EDITO DE LA SEMAINE DU 31 AOUT AU 6 SEPTEMBRE 2016

EDITO

« Le pouvoir de la transformation et de la création
était guidé par le désir d’exprimer son identité d’une voix brute imperturbable. C’était enivrant. »
Paddy Breathnach.

Tourné à La Havane dans un quartier populaire, loin des clichés touristiques, « Viva », de Paddy Breathnach, est un mélo émouvant, naturaliste, sur un jeune cubain qui rêve de monter sur scène. Travaillant pour survivre dans un cabaret où il s’occupe des perruques des drag-queens, il trouve difficilement son identité. Porté par un interprète exceptionnel, Jorge Perugorria, rythmé par des chansons qui célèbrent nos joies et nos peines, ce film sur l’amour filial nous a fait particulièrement vibrer par son aspect authentique.
Cinéaste hors norme, Alain Guiraudie nous mène dans les pas d’un scénariste en crise d’inspiration. Rencontrant sur un causse une jeune bergère, ils ont un enfant qu’il finit par élever seul alors qu’il est sans domicile fixe. « Rester Vertical », conte, rêve, réalité, cauchemar, interroge nos peurs, la mort, la solitude, le retour du loup, la précarité, la misère sexuelle…
« Toni Erdmann », de la réalisatrice allemande Maren Ade, est un petit bijou décalé et plein d’humour qui relate les relations compliquées qu’entretiennent un père et sa fille. Winfried, retraité, espiègle, libertaire semble avoir échoué dans son désir d’inculquer ses propres valeurs à sa fille et communique difficilement avec elle. Ines, cadre supérieure ambitieuse poursuit sa carrière sans état d’âme.
Portrait intime, sensible, d’un des plus grands chorégraphes contemporains, engagé politiquement dans la vie professionnelle comme dans sa vie privée, « Mr Gaga, sur les pas d’Ohad Naharin », de Tomer Heymann, est un documentaire passionnant sur ce chef de file de la danse contemporaine, directeur de la Batsheva Dance Company.

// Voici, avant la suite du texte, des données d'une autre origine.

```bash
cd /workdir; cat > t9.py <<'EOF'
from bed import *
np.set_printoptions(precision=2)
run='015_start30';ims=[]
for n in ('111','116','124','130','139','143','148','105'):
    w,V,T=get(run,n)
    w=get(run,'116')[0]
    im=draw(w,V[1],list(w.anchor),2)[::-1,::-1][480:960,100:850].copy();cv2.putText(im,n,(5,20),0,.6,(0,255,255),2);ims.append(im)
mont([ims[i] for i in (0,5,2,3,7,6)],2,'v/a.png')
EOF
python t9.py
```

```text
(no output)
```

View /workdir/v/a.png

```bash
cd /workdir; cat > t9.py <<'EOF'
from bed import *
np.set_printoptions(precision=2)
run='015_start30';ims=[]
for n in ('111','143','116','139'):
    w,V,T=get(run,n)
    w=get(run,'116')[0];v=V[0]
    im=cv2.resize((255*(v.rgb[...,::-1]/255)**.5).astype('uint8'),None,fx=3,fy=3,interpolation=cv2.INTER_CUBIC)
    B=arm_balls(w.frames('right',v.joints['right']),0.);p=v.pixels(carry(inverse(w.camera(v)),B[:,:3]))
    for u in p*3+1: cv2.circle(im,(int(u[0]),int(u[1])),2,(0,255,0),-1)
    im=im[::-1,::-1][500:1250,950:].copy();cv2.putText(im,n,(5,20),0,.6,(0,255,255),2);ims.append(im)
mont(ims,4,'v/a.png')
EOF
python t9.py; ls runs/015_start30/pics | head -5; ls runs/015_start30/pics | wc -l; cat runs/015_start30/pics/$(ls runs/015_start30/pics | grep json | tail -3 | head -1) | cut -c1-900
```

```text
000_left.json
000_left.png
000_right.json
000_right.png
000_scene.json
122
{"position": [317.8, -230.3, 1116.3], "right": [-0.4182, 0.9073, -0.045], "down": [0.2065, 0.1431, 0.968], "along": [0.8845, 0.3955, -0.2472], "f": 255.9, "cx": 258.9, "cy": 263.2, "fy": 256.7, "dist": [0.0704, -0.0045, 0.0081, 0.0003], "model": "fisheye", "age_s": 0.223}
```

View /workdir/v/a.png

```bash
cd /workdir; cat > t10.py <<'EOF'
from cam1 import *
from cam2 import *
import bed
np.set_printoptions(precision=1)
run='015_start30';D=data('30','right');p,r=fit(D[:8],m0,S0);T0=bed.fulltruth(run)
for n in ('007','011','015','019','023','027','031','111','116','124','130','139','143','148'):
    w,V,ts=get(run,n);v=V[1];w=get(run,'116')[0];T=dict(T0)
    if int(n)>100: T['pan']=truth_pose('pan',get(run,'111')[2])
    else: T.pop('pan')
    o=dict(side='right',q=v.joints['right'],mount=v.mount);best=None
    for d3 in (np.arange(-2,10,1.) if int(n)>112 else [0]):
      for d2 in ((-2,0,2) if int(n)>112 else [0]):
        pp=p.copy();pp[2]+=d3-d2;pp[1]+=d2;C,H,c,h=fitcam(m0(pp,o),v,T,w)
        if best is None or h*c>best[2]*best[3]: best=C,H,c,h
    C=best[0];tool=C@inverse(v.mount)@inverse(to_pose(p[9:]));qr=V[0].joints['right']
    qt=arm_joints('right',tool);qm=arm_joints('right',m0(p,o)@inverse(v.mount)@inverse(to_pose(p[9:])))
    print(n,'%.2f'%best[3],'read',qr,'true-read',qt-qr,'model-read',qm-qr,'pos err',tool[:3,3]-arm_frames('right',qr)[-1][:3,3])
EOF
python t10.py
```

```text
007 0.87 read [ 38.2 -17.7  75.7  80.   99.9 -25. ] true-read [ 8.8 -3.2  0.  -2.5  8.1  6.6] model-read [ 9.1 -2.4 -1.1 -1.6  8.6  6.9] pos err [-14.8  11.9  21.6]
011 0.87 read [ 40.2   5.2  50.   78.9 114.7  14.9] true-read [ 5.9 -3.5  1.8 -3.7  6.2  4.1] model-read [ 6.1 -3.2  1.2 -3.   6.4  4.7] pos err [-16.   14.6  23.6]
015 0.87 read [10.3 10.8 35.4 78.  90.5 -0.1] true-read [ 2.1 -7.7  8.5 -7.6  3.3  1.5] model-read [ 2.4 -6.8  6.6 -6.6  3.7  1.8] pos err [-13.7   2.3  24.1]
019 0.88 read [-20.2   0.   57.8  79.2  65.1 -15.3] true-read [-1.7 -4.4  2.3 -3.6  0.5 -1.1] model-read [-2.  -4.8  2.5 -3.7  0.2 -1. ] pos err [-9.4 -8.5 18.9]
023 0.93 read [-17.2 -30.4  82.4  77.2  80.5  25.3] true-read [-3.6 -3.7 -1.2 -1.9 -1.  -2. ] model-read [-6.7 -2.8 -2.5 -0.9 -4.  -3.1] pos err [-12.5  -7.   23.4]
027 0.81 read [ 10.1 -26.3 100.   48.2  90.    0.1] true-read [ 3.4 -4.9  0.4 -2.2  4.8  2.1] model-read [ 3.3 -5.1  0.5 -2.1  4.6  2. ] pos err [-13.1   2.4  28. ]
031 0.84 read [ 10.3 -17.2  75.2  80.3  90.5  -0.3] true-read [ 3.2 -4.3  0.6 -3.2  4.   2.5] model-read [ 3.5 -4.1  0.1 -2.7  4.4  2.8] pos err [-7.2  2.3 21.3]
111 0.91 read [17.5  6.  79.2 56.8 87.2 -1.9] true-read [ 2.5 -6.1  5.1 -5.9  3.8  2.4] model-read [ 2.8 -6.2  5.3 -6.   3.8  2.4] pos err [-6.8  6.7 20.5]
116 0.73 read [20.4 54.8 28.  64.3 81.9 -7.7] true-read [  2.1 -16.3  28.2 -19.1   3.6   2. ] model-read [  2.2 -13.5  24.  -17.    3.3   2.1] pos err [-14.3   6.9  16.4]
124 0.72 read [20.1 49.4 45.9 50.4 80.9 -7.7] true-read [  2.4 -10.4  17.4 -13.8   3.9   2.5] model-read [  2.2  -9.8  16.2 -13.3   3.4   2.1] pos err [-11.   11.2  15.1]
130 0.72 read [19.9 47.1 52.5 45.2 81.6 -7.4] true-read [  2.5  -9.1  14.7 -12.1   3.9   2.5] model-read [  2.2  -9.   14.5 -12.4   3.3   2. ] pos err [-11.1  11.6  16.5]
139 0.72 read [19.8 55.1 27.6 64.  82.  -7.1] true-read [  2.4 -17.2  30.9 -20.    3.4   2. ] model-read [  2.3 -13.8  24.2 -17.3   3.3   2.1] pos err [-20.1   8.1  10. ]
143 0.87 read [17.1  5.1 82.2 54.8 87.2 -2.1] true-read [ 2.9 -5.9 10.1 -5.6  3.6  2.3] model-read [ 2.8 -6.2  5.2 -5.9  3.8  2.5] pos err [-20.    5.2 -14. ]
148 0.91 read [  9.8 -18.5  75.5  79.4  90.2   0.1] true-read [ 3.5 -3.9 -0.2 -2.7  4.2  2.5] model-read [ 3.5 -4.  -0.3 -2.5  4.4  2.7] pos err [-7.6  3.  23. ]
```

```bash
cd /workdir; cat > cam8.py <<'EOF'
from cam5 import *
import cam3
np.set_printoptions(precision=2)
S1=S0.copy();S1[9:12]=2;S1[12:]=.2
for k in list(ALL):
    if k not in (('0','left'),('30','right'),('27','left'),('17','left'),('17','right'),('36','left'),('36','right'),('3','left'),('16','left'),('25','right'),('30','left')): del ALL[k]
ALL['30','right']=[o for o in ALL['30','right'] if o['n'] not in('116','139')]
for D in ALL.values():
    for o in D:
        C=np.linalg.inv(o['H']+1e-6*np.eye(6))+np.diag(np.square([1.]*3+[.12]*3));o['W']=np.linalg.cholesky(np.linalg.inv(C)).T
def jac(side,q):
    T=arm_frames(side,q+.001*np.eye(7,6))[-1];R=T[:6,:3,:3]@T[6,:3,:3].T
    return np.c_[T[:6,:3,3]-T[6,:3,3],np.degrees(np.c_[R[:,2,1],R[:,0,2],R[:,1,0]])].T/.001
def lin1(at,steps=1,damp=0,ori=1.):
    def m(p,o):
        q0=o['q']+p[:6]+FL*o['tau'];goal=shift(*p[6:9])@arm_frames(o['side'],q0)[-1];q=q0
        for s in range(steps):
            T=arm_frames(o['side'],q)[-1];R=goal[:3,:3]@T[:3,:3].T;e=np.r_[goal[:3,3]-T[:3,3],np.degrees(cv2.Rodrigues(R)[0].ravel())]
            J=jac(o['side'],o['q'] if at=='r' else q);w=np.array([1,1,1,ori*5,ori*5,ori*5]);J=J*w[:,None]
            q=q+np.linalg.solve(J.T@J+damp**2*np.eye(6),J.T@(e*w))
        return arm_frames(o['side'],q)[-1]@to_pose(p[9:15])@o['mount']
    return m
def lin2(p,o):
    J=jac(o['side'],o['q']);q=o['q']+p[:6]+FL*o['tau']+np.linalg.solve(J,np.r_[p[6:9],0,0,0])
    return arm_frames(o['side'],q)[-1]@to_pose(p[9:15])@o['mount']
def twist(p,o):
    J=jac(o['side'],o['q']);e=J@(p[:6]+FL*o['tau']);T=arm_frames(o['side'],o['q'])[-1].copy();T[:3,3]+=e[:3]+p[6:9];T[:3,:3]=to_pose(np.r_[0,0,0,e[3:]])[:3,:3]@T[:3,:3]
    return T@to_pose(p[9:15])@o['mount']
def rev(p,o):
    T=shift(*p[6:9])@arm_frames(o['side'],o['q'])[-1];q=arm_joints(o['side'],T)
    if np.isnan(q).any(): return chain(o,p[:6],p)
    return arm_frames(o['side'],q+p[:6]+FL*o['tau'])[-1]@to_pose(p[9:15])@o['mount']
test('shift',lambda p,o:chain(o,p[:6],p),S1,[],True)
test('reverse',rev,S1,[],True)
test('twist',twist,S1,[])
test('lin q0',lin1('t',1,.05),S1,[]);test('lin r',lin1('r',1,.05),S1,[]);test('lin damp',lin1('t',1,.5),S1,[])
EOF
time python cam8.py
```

Bonnes projections à tous. Frédérique

QUOI DE NEUF AU CENTRE

Raconter les déchirements d’un couple qui se sépare, rendre compte de la douleur, des mesquineries, des bagarres, des mots, alors qu’il y aura à partager des biens et des enfants, on l’a déjà fait. Il y avait donc un défi à relever, celui qui consiste à apporter de la nouveauté dans un genre que de nombreux grands auteurs ont exploré. Eh bien, en relevant ce défi de manière particulièrement brillante dans « L’économie du couple »,  Joachim Lafosse a apporté une nouvelle preuve de son génie. Sans verser dans la sensiblerie,  la caméra se promène, se rapproche, montre et cache… On voit, on entend… C’est absolument magnifique !

Disney remet au goût du jour « Peter et Elliott le Dragon » (de David Lowery dans sa version 2016) avec une histoire différente et passionnante, sur un ton toujours aussi léger, dans une atmosphère simple, moderne et très sobre… Le film a beau être un remake, il n’a pratiquement aucun point commun avec son oeuvre d’origine à part Elliott le dragon. Ses différences avec le film de 1977 sont pourtant ce qui le rend recommandable tant elles sont maîtrisées. Et ça c’est la marque d’un bon remake. Et quel travail visuel de la part de Disney qui s’associe avec WETA Digital (société d’effets spéciaux de Peter Jackson) pour créer ce magnifique dragon vert !

« L’Âge De Glace, les lois de l’univers » de Mike Thurmeier et Galen T. Chu, signe, quatre ans après la sortie de L’Âge De Glace 4 : La Dérive Des Continents, le retour de Scrat, Sid, Manny, Diégo et tout le reste de la joyeuse bande délurée des épisodes précédents.

Bon Cinéma. Xavier

EDITO DE LA SEMAINE DU 24 AU 30 AOUT 2016

EDITO

« Il y a une part du film qui est une sorte de vie rêvée,
parfois cauchemardée et cette part vient dialoguer avec l’autre plus réaliste. Etre à l’écoute de cette dimension onirique est peut être un subterfuge pour ne pas perdre de vue mes rêves d’enfant ».
Alain Guiraudie

Cinéaste hors norme, Alain Guiraudie nous mène dans les pas d’un scénariste en crise d’inspiration. Rencontrant sur un causse une jeune bergère, ils ont un enfant qu’il finit par élever seul alors qu’il est sans domicile fixe. « Rester Vertical », conte, rêve, réalité, cauchemar, interroge nos peurs, la mort, la solitude, le retour du loup, la précarité, la misère sexuelle…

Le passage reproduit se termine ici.